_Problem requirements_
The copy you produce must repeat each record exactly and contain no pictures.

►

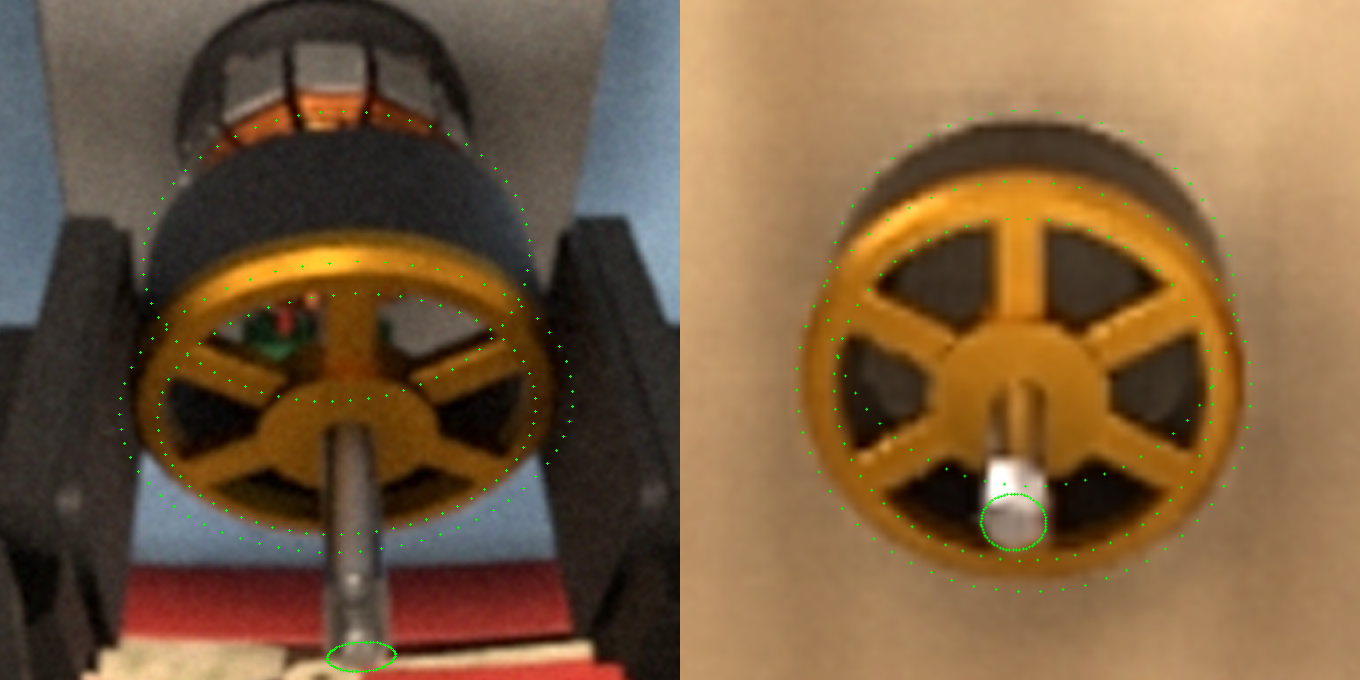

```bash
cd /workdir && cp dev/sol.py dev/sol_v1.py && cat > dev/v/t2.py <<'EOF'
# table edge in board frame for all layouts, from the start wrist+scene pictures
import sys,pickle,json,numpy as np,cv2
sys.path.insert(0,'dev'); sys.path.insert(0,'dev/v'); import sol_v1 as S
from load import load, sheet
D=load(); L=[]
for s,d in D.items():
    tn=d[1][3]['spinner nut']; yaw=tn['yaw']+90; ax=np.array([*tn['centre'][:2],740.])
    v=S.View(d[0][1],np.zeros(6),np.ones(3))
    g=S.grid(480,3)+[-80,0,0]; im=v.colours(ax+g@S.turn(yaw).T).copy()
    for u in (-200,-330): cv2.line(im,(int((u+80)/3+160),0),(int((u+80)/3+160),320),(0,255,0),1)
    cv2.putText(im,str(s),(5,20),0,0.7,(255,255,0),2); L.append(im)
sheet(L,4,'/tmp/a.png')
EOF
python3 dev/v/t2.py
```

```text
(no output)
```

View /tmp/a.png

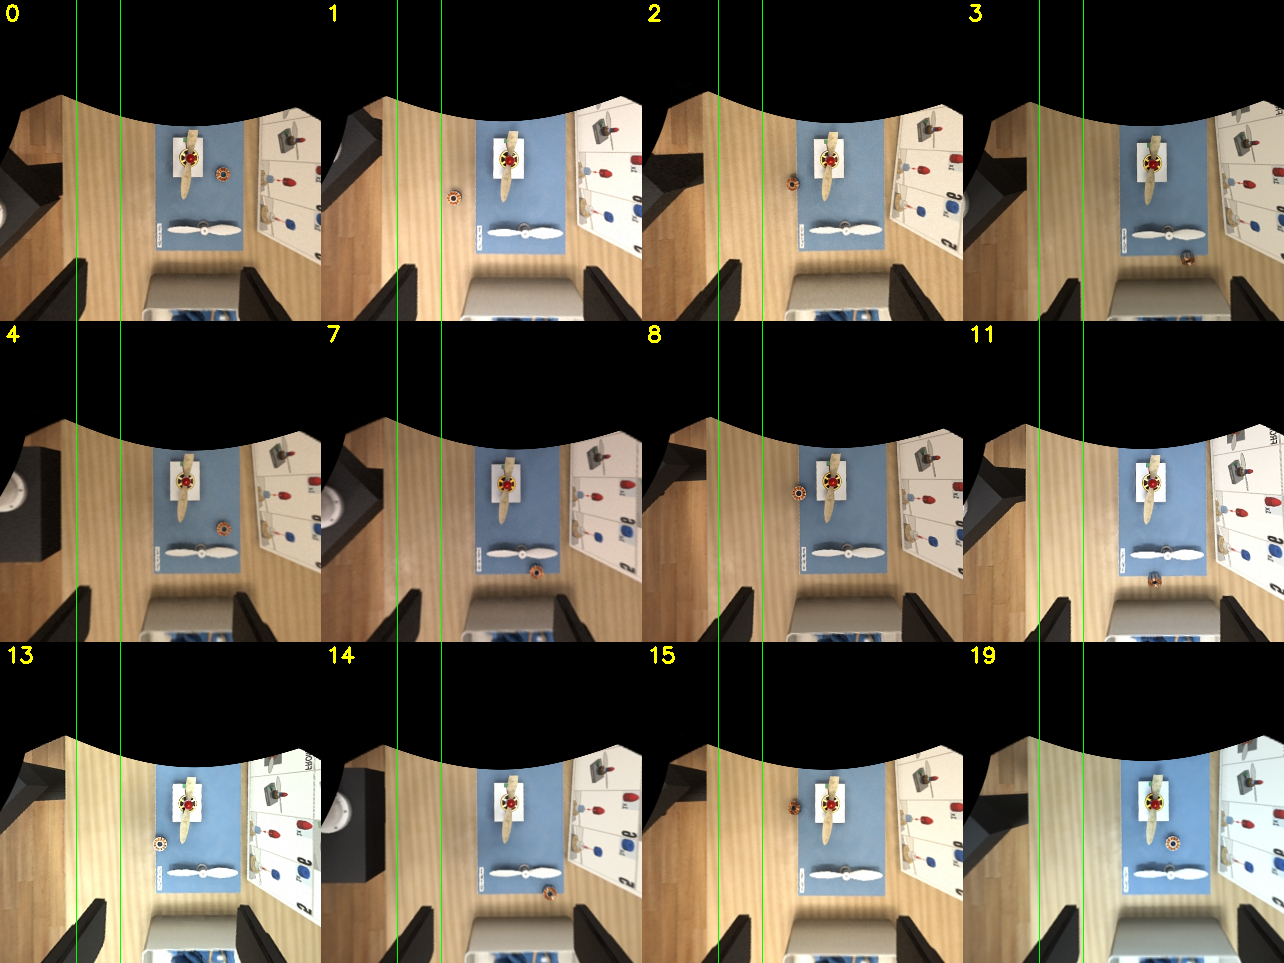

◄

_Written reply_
```bash
cd /workdir && cp dev/sol.py dev/sol_v1.py && cat > dev/v/t2.py <<'EOF'
# table edge in board frame for all layouts, from the start wrist+scene pictures
import sys,pickle,json,numpy as np,cv2
sys.path.insert(0,'dev'); sys.path.insert(0,'dev/v'); import sol_v1 as S
from load import load, sheet
D=load(); L=[]
for s,d in D.items():
    tn=d[1][3]['spinner nut']; yaw=tn['yaw']+90; ax=np.array([*tn['centre'][:2],740.])
    v=S.View(d[0][1],np.zeros(6),np.ones(3))
    g=S.grid(480,3)+[-80,0,0]; im=v.colours(ax+g@S.turn(yaw).T).copy()
    for u in (-200,-330): cv2.line(im,(int((u+80)/3+160),0),(int((u+80)/3+160),320),(0,255,0),1)
    cv2.putText(im,str(s),(5,20),0,0.7,(255,255,0),2); L.append(im)
sheet(L,4,'/tmp/a.png')
EOF
python3 dev/v/t2.py
```

```text
(no output)
```

View /tmp/a.png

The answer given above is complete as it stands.